D. Molodtsov proposed soft set theory in 1999 as a general mathematical framework for dealing with uncertain data. Many academics are now applying soft set theory in decision-making problems. In graph theory, a directed graph is a graph made up of vertices connected by directed edges, also known as arcs. Electrical circuits, shortest routes, social links and a variety of other problems can all be analyzed and solved using directed graphs. In this paper, we introduce soft directed graphs by applying the concept of soft set to directed graphs. Soft directed graphs provide a parameterized point of view for directed graphs.
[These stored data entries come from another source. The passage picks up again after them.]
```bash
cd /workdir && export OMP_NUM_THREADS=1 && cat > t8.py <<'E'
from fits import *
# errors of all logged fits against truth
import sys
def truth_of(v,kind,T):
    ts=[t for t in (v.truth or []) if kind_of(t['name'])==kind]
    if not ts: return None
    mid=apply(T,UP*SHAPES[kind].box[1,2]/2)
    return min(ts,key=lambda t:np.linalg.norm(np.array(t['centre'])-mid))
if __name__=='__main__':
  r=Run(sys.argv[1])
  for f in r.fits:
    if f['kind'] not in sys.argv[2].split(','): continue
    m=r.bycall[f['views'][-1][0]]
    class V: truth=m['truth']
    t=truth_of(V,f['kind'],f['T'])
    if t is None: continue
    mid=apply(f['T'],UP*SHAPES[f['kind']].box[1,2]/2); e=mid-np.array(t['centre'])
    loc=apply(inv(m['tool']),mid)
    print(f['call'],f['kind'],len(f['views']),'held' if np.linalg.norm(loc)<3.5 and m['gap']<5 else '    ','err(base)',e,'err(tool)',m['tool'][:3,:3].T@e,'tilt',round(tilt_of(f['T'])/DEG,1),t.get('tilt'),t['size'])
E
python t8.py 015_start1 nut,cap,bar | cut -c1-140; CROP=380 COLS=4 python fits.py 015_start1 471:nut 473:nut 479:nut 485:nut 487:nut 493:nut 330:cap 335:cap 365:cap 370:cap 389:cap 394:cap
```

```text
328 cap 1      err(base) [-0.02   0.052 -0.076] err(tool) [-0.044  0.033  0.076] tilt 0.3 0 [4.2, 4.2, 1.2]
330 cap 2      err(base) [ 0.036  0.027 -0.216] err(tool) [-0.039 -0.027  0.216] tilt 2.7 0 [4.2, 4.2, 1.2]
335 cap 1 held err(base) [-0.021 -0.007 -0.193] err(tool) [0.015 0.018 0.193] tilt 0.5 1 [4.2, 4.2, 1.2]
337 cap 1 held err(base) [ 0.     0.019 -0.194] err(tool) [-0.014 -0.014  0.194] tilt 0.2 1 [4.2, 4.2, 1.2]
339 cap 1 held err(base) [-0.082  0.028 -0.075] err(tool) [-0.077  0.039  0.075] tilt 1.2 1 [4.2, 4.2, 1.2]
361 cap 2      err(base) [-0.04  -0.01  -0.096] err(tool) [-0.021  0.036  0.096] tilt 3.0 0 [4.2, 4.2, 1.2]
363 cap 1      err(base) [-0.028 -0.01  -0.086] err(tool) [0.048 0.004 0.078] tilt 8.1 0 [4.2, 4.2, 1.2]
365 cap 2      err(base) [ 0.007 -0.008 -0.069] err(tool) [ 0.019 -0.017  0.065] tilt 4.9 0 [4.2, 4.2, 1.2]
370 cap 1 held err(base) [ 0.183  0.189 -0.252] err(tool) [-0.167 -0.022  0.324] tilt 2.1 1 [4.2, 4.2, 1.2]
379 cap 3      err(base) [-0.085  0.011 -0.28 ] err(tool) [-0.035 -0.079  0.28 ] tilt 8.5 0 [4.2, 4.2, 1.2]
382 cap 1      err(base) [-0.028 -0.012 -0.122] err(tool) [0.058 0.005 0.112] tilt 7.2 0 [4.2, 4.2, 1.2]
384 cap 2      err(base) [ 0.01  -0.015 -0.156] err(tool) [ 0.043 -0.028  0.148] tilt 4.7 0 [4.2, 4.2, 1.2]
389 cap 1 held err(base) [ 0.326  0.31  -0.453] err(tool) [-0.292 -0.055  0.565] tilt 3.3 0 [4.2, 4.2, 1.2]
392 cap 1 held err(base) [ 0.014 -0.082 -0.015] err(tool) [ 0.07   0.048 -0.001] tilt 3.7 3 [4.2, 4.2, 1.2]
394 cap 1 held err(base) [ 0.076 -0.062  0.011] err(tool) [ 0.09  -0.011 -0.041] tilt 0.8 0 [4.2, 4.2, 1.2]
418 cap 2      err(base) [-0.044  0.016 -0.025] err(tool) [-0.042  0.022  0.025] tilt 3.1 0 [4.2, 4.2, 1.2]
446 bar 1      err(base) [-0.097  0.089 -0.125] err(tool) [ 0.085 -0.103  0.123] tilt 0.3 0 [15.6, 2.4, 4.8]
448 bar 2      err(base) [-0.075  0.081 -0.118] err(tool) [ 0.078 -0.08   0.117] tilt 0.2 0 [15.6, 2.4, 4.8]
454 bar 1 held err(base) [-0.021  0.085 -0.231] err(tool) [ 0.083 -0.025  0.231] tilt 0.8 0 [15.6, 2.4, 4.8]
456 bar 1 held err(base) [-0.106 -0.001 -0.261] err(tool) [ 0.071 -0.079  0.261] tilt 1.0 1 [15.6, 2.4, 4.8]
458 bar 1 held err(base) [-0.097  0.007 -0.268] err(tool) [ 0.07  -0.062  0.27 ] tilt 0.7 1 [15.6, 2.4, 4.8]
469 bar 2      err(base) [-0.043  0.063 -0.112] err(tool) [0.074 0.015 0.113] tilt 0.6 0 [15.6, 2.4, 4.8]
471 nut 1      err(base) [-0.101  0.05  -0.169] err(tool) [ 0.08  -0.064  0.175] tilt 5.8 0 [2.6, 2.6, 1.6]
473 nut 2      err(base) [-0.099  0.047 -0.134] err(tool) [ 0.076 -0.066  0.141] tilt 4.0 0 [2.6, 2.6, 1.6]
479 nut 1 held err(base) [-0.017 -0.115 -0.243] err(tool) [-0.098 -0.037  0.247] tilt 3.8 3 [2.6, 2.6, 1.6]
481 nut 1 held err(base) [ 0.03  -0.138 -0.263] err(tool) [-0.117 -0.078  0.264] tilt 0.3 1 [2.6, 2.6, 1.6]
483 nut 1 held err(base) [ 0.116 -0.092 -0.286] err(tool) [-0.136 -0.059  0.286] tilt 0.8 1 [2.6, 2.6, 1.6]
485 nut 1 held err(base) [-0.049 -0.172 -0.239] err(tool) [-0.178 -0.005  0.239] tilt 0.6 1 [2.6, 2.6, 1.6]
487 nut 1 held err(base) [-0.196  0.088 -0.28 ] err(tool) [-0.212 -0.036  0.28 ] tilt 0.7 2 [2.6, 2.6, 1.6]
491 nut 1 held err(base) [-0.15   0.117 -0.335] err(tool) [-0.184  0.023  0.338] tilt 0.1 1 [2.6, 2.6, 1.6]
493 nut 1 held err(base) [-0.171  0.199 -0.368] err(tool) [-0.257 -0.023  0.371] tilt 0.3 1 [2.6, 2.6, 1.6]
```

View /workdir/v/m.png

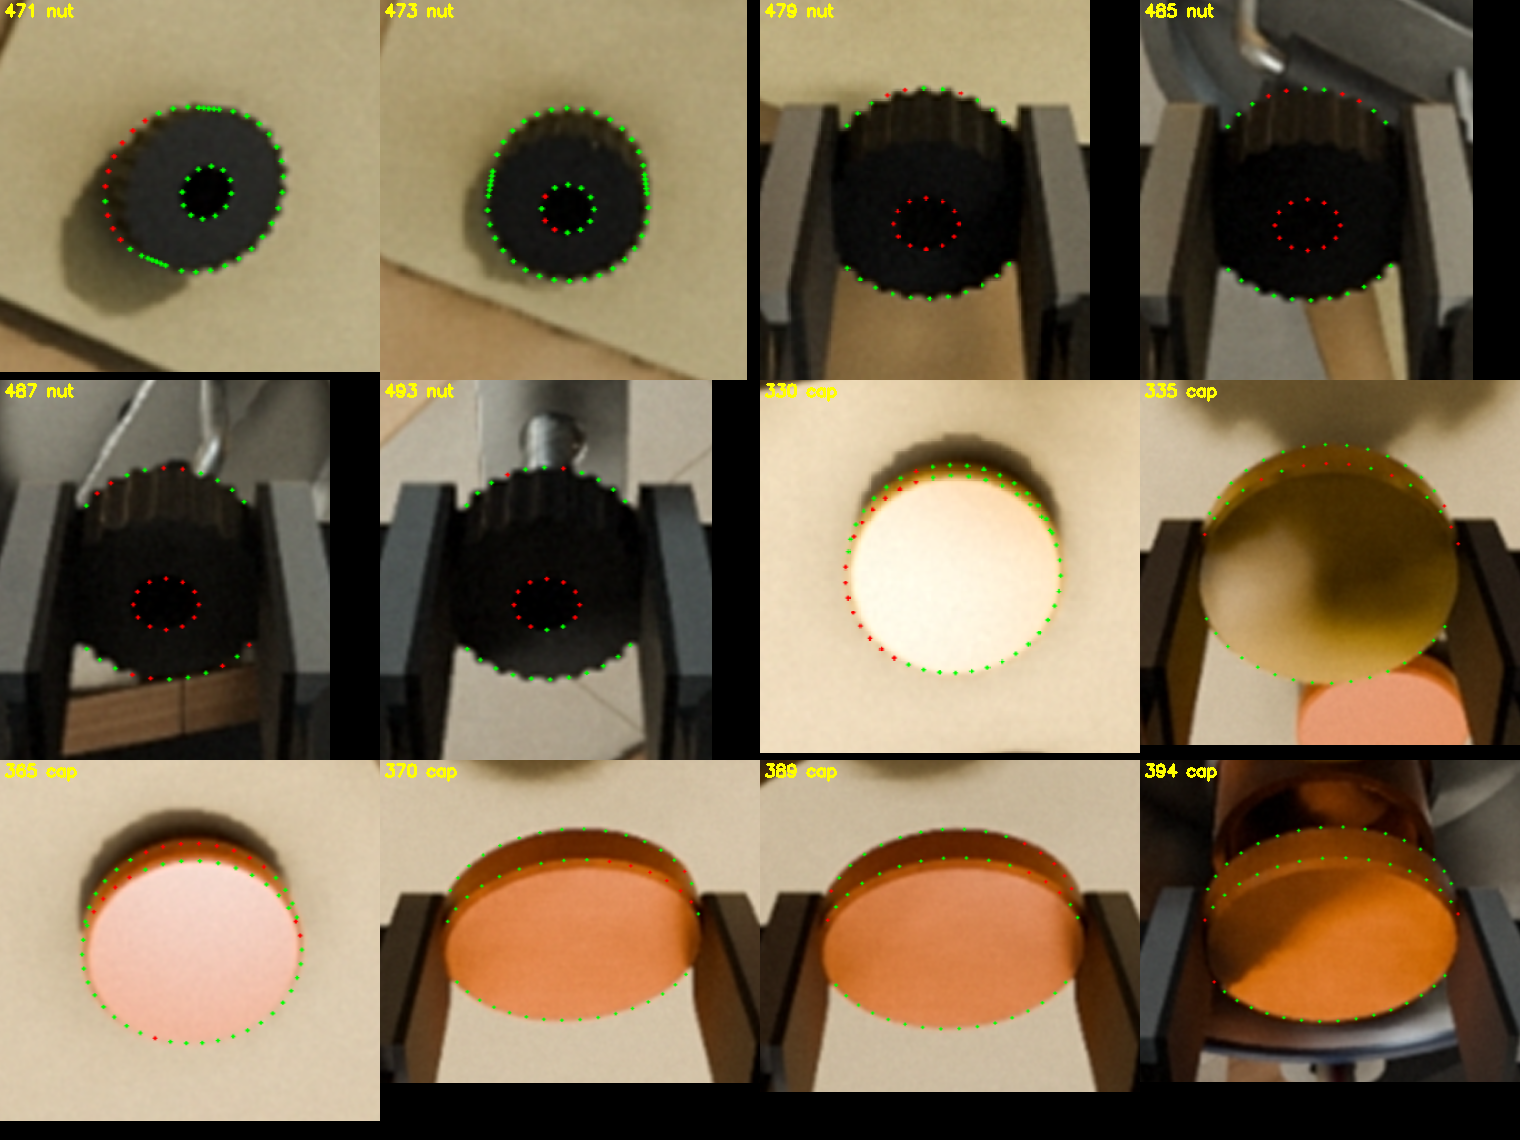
We define and investigate the degrees and matrices associated with a soft directed graph. We also introduce several product operations in soft directed graphs and analyze some of their features.

Suggested Citation

  • Jinta Jose & Bobin George & Rajesh K. Thumbakara, 2023. "Soft Directed Graphs, Their Vertex Degrees, Associated Matrices and Some Product Operations," New Mathematics and Natural Computation (NMNC), World Scientific Publishing Co. Pte. Ltd., vol. 19(03), pages 651-686, November.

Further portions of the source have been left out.